Elle diminue le risque que les revenus tirés de l’extraction et de la vente de matières premières finissent dans les poches de potentats ou de fonctionnaires corrompus, en donnant la possibilité aux citoyens et citoyennes d’exiger des comptes.
L’opacité d’un secteur face à l’attentisme du Conseil fédéral
L’opacité entourant le négoce de matières premières n’est plus à démontrer. Et la déferlante des affaires de corruption en lien avec ce secteur en 2020 a prouvé que ce problème n’appartient pas au passé, comme l’affirment les traders. En décembre 2020, Vitol a accepté de payer plus de 160 millions de dollars pour classer des procédures judiciaires dans différents pays. En cause notamment: des faits de corruption au Brésil, au Mexique et en Équateur, dans certains cas jusqu’à juillet 2020. Fin novembre 2020, le ministère fédéral brésilien annonçait que Trafigura et d’anciens dirigeants faisaient l’objet d’une enquête pour transactions suspectes dans le cadre de l’affaire Lava Jato.

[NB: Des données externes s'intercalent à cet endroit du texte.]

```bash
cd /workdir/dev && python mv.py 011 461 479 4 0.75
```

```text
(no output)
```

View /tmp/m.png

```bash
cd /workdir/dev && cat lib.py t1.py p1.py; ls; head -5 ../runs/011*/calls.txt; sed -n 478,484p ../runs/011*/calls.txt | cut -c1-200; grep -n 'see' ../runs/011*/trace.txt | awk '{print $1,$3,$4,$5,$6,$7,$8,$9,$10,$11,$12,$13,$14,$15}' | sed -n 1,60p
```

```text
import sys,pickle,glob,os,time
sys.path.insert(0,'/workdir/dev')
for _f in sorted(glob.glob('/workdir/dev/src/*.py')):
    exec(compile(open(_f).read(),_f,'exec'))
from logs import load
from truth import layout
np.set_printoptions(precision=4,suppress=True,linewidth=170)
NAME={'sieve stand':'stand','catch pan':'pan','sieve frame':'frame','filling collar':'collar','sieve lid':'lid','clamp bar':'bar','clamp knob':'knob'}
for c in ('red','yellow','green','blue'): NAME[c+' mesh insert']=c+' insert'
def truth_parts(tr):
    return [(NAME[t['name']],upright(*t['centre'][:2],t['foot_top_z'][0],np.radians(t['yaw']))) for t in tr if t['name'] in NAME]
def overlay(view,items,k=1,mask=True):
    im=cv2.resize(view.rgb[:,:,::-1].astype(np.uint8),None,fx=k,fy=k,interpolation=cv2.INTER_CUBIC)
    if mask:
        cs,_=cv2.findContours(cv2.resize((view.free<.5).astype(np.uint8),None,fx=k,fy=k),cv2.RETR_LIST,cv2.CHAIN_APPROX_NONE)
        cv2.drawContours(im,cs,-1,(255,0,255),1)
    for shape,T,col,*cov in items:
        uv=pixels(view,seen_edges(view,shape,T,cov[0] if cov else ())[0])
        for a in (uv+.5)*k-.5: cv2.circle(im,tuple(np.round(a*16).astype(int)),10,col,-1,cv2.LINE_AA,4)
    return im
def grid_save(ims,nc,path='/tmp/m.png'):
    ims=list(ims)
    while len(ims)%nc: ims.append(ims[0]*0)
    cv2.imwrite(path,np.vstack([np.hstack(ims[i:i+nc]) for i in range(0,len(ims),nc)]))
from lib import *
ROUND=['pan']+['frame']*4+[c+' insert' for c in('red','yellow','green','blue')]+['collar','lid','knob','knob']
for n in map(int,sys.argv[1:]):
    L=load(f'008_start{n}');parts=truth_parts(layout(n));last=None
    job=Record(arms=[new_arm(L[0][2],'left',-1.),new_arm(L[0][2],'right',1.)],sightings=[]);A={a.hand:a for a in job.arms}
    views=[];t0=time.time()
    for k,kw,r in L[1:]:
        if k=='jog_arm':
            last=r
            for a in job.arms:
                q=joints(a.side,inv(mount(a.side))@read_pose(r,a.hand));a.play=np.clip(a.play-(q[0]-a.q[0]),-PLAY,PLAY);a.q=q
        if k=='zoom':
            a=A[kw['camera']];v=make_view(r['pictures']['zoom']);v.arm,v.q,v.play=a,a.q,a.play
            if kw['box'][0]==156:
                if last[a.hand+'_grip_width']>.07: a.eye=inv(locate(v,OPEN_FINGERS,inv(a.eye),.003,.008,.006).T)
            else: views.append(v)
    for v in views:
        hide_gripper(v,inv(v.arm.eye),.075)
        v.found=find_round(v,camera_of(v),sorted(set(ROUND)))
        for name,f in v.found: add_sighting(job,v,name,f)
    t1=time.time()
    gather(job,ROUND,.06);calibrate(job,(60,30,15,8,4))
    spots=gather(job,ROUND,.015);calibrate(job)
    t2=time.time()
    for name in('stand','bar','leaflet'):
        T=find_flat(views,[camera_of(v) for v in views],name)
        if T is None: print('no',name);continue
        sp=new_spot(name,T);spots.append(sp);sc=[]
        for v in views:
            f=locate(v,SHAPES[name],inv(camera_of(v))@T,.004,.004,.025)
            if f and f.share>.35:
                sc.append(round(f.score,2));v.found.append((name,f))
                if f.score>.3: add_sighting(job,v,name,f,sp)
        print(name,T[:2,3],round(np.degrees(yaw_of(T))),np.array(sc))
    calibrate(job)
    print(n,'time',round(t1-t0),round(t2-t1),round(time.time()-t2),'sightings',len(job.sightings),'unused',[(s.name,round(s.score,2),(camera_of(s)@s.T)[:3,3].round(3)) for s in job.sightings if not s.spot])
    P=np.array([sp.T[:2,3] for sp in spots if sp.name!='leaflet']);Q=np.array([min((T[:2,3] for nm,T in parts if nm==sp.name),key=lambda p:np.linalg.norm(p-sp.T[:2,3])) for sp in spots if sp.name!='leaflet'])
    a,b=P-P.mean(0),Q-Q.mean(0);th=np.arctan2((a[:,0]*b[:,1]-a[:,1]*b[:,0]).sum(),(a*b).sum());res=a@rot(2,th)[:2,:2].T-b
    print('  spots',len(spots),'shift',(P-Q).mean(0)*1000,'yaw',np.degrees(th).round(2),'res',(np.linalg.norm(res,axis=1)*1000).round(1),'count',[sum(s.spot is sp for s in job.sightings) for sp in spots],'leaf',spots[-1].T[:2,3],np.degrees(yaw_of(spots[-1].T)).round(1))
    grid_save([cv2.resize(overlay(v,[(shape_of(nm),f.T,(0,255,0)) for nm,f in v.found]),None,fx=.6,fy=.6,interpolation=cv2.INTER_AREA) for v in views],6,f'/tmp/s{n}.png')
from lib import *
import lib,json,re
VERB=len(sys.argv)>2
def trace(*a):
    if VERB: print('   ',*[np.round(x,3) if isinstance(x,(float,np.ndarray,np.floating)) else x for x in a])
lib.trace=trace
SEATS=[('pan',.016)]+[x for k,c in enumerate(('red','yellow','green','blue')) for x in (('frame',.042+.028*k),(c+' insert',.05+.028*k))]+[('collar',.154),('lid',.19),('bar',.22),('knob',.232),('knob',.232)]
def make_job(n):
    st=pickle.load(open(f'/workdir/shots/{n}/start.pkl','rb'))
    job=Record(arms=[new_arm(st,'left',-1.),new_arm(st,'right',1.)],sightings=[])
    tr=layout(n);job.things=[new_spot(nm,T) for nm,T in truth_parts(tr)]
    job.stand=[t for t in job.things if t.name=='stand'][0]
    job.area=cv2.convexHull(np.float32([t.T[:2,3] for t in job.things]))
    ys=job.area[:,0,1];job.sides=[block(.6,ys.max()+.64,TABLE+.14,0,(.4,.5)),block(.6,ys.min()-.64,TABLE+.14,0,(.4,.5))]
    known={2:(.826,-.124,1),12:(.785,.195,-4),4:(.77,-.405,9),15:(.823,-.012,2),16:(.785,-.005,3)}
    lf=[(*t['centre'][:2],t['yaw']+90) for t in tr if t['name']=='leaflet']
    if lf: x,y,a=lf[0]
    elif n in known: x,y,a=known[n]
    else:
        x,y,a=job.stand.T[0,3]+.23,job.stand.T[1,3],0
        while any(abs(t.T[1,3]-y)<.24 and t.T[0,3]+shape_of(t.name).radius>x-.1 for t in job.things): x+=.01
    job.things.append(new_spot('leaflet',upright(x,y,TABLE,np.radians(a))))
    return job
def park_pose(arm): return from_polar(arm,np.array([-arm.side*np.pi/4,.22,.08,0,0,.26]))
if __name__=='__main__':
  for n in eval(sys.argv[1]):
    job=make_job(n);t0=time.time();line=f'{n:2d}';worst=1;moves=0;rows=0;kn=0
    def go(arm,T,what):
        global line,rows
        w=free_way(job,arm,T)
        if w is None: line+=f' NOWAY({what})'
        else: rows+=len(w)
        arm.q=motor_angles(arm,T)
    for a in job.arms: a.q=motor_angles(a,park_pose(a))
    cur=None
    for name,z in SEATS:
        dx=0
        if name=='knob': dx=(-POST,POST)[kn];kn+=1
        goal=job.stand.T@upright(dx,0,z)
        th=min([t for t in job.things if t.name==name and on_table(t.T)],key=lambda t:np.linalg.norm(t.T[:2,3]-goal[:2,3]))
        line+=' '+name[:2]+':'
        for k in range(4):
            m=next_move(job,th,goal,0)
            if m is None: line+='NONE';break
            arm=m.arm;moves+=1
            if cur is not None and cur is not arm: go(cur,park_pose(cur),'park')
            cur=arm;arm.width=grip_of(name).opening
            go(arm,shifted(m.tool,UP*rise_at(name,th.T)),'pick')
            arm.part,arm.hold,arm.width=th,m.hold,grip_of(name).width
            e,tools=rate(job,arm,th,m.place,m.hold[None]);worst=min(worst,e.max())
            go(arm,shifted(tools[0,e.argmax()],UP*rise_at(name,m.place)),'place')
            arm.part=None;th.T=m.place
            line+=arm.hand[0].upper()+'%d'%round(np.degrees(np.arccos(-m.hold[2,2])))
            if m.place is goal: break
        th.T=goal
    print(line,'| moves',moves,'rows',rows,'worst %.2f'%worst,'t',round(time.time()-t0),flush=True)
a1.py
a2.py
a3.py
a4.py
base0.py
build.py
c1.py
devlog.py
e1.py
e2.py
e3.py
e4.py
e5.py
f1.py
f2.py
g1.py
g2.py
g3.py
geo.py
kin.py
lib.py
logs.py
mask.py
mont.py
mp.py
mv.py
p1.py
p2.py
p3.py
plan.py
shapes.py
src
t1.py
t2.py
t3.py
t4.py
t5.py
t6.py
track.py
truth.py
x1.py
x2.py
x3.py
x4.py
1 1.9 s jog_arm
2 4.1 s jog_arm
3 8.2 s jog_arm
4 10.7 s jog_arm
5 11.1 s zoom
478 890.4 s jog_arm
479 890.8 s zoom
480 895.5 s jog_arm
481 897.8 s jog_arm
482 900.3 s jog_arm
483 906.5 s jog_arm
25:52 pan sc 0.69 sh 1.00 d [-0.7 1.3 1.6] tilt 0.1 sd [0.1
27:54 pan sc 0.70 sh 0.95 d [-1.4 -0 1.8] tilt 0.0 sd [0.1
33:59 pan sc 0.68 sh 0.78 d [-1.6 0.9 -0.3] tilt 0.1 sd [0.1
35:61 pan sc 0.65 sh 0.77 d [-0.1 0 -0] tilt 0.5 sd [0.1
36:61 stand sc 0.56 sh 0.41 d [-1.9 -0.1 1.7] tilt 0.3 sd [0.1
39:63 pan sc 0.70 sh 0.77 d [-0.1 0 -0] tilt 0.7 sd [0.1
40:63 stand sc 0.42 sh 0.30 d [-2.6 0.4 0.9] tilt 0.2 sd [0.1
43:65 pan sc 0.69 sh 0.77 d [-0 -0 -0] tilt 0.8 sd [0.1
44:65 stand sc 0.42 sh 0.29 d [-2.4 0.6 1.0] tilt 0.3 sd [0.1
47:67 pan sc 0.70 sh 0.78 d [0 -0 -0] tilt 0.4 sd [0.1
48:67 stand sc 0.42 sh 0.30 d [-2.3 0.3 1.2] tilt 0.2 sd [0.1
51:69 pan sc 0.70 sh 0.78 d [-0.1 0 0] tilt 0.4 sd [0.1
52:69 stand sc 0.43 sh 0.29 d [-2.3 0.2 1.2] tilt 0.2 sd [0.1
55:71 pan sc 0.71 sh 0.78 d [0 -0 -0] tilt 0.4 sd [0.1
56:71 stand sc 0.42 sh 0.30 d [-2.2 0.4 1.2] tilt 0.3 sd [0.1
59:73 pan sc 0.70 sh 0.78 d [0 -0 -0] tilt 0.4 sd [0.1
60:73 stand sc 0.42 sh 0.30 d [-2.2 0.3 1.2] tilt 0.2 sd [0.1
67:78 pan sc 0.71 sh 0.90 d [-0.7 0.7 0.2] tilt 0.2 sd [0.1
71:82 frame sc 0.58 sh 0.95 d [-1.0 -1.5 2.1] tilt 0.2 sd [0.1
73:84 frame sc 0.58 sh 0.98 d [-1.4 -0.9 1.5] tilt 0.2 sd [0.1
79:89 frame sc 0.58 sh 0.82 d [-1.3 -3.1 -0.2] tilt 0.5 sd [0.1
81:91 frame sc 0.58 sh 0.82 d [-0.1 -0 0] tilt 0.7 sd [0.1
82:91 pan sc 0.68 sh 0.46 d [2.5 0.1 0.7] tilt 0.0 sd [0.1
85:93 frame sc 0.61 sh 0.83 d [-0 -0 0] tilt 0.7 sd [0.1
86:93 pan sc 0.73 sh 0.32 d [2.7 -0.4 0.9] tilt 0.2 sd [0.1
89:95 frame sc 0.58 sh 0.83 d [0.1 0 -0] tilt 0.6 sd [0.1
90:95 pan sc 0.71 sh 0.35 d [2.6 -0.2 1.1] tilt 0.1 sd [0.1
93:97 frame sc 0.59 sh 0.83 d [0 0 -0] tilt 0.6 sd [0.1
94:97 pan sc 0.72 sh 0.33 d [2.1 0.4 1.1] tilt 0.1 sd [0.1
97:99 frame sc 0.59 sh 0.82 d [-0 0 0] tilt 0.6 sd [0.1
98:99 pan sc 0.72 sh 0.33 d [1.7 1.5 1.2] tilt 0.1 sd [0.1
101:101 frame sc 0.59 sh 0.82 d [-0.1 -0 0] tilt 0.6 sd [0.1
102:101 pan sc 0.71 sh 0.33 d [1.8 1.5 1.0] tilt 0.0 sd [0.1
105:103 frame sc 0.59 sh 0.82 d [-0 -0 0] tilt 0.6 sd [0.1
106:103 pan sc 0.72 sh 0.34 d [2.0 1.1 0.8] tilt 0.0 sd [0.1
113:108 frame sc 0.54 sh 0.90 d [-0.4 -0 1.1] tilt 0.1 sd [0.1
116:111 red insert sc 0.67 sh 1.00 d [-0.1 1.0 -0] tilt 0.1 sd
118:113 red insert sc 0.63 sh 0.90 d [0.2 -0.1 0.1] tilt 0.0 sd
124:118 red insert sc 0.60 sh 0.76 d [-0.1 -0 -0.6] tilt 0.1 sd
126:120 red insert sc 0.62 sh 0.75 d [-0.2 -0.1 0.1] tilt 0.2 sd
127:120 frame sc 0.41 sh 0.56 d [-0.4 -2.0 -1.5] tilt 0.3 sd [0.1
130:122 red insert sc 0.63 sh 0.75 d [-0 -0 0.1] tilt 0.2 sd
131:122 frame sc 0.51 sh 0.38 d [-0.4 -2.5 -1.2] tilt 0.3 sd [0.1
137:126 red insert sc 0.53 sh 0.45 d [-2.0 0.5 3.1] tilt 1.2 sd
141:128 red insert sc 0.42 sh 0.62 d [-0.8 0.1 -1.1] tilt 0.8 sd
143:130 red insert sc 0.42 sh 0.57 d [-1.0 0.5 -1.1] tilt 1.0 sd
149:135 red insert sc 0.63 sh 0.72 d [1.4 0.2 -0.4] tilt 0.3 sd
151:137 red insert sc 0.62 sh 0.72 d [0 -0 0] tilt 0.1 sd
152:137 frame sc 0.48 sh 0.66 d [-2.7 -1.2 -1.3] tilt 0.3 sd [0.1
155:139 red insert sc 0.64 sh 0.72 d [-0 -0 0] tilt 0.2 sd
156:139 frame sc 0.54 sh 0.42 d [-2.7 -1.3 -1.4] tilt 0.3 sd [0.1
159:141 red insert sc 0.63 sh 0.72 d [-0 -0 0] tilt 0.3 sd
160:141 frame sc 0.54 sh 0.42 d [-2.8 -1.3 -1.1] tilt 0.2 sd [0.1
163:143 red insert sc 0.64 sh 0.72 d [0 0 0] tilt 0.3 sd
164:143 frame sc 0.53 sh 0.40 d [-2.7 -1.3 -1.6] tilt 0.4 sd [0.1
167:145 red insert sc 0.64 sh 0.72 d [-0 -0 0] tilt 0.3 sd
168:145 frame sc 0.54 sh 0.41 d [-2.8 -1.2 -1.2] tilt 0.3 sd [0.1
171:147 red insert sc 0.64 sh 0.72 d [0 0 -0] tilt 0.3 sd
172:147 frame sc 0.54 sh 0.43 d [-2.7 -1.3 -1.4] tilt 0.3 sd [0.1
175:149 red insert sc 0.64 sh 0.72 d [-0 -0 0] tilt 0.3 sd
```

En Suisse, l’inaction politique reste pourtant de mise. En juin 2020, le Parlement a adopté une loi obligeant les sociétés suisses actives dans l’extraction à divulguer les paiements aux gouvernements des pays producteurs de pétrole et autres ressources. Un «détail»: cette loi ne couvre pas les activités de négoce et n’aura certainement aucun effet. Une analyse réalisée par Public Eye a montré que seules quatre sociétés sont couvertes par ces nouvelles dispositions.
Il est temps d’agir (pour de vrai)
Le Conseil fédéral a gardé, via une norme de délégation, la possibilité d’étendre la législation au négoce afin de s’adapter à l’évolution du cadre juridique international. En bref: il pourrait aussi soumettre les traders aux obligations de transparence dès que d’autres pays le feront. Or il est urgent d’agir! Les pays producteurs ont souffert de la chute dramatique des prix du pétrole causée par la pandémie de Covid-19. Ce constat est également valable pour les pays dont l’or noir n’est pas la ressource principale, comme le Ghana, où les projections de croissance pour 2020 sont presque quatre fois inférieures aux estimations de 2019. La chute des prix du pétrole a fait fondre les recettes publiques, alors que le risque de surendettement était déjà considéré comme élevé en décembre 2019.
Au vu de l’ampleur des montants en jeu, des affaires de corruption qui ne cessent d’éclabousser la place suisse du négoce, mais aussi de la crise que traversent les pays producteurs de pétrole en raison du coronavirus, le manque total de volonté des autorités helvétiques est aberrant.
Qu’attend donc le Conseil fédéral pour imposer enfin une transparence salutaire à ses chers négociants?